Ontario Labour Relations Board
[1987] OLRB Rep. May 645
2369-84-U Michael Baranowski, Complainant v. Teamsters Union Local 938, and TNT Canada Inc. carrying on business as TNT Railfast, Respondents
BEFORE: Judith McCormack, Vice-Chair.
APPEARANCES: A. W. Klymko and Michael Baranowski for the complainant; Eric del Junco for the respondent.
DECISION OF THE BOARD; May 11, 1987
The Board issued the following oral decision at a hearing scheduled in this matter on May 11, 1987:
This matter is a complaint under section 89 of the Labour Relations Act alleging a violation of section 68. The events which are the subject of this complaint took place in April and May of 1983, and the complaint was filed in November of 1984, some eighteen months later. When the matter came up for hearing, the respondent union requested that the complaint be dismissed on the basis that it was untimely. The Board, in a decision which described the complainant's case as "border line" in terms of the jurisprudence on dismissal for delay, dismissed the union's timeliness objection on January 29, 1985. A request for reconsideration was received and rejected by the Board on March 6, 1985.

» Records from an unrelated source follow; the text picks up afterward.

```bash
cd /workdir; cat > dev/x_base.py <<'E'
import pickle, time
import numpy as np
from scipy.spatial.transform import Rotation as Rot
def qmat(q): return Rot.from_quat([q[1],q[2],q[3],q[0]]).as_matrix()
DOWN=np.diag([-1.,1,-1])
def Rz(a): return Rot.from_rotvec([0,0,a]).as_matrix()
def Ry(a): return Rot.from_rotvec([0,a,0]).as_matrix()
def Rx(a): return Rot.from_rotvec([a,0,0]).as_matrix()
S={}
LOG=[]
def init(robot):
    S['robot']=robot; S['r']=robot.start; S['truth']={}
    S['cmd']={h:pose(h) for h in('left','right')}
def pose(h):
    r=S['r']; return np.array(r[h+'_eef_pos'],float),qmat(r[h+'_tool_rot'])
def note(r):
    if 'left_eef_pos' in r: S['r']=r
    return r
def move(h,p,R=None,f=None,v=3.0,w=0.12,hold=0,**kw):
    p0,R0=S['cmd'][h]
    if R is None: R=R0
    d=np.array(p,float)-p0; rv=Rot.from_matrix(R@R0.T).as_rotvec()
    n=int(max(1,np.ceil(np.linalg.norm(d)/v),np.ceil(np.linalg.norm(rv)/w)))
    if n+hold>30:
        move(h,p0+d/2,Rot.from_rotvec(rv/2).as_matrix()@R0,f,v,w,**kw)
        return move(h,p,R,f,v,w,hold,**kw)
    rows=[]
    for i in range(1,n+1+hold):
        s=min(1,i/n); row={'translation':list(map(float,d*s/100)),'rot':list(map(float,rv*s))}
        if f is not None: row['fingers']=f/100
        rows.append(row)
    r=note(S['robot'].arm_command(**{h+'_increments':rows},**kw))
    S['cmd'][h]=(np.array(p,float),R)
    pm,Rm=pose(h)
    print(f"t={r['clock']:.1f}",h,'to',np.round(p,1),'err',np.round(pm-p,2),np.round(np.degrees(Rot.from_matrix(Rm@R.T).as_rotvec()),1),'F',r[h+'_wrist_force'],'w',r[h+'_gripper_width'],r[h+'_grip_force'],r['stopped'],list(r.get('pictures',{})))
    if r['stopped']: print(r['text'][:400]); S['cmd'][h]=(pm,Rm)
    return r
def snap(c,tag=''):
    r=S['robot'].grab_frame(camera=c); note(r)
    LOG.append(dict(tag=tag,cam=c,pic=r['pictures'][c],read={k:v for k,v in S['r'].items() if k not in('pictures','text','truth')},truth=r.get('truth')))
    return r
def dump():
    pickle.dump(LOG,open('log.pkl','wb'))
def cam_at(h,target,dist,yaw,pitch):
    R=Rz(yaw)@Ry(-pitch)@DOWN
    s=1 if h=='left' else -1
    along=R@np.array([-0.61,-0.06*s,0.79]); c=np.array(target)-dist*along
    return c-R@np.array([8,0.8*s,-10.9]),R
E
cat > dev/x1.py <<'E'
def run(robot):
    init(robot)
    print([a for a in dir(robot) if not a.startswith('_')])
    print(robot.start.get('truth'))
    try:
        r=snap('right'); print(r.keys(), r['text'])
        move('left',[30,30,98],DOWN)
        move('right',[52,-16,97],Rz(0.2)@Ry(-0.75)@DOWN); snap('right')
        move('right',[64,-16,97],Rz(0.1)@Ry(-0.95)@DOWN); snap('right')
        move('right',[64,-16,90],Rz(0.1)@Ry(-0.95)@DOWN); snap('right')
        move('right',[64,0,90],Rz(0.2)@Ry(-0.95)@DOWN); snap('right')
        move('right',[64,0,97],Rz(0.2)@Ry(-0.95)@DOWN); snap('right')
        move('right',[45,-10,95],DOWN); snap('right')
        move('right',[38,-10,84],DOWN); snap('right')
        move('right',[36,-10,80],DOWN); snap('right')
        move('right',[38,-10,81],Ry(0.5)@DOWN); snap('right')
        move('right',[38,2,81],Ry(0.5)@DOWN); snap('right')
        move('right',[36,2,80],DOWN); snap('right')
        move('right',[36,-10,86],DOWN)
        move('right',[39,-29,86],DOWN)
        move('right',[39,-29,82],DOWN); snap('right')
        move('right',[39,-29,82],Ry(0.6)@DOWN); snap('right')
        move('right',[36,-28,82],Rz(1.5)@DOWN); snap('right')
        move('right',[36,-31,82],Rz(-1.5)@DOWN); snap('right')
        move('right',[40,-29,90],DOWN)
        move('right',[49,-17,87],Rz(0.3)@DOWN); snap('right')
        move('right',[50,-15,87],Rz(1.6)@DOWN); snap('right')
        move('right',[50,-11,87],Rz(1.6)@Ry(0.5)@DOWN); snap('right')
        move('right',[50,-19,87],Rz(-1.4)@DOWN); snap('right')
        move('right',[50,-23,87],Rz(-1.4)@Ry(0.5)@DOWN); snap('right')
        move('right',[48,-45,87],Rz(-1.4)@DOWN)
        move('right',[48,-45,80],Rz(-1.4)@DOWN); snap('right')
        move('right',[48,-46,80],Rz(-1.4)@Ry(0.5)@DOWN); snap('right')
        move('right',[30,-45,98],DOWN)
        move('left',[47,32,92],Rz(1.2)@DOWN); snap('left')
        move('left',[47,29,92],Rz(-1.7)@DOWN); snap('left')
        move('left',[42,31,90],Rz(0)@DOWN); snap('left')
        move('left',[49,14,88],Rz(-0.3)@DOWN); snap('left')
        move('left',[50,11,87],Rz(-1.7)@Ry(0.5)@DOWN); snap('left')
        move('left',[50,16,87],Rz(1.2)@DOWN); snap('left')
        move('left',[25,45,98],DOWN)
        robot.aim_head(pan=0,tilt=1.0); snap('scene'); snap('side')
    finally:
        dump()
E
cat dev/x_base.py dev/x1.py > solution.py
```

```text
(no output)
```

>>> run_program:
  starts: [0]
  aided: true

The complainant then sought to add the employer as a respondent in March of 1985. By a decision dated May 13, 1985, the Board dismissed the complainant's motion citing extreme delay on the complainant's part. That decision also recites the fact that the parties agreed to adjourn the matter at that time.
Nothing more was heard from the parties for almost two years until the complainant wrote a somewhat ambiguous letter to the Board on February 26, 1987. As a result, a hearing was scheduled for the purpose of hearing the parties' representations as to why the Board should now entertain the complaint. The hearing date was adjourned twice at the request of the parties.
The respondent union asked us to dismiss the complaint on three grounds. Firstly, counsel argued that the decision of the Board of January 29, 1985, dismissing the union's timeliness objection and the decision of the Board of May 13, 1985, dismissing the complainant's motion to add the employer as a respondent were inconsistent and presented new grounds for a further reconsideration of the January 29, 1985 decision. Secondly, counsel suggested that Practice Note 14 applied to these circumstances so as to deem the complaint withdrawn at the expiry of one year from the date of the adjournment. Finally, the Board was asked to exercise its discretion to refuse to entertain the complaint as a result of the further delay which occurred since the Board's decision of May 13, 1985.
I do not find the first ground raised by the respondent union persuasive. One request for reconsideration has already been rejected, and in any event, requests for reconsideration are more properly directed toward the panel making the original decision. In these circumstances, it would be inappropriate for the Board to engage in what would in essence be an appeal from the Board's decision of March 6, 1985 rejecting the initial request for reconsideration.
Neither am I convinced that Practice Note 14 applies to the circumstances before me. That note contains certain conditions which must be met before a case will attract the consequences set out therein, and I am not persuaded that those conditions have been satisfied here.
However, I find the third argument advanced by the respondent union has considerable merit. The Board expects complaints of this nature to be pursued expeditiously and with some dispatch. As a result of the complainant's failure to bring the matter back on for a hearing, almost two years have elapsed from a point in time which the Board had already characterized as representing extreme delay. Now almost four years have elapsed since the events which form the subject of the complaint.
Counsel for the complainant argued that he believed that the Registrar would be setting a date in this matter and was therefore awaiting of notice of hearing during the period in question. While I might be receptive to that argument in other circumstances, I find it simply incomprehensible that counsel would allow almost two years to elapse without making any inquiry whatsoever in this regard. This is particularly so in circumstances where, as a result of the Board's previous proceedings, counsel knew or ought to have known of the Board's serious concerns about the delay which had already taken place.
On the basis of the delay resulting from the complainant's failure to pursue this matter without a satisfactory explanation between May of 1985 and February of 1987, the Board declines to entertain this complaint. These proceedings are now at an end.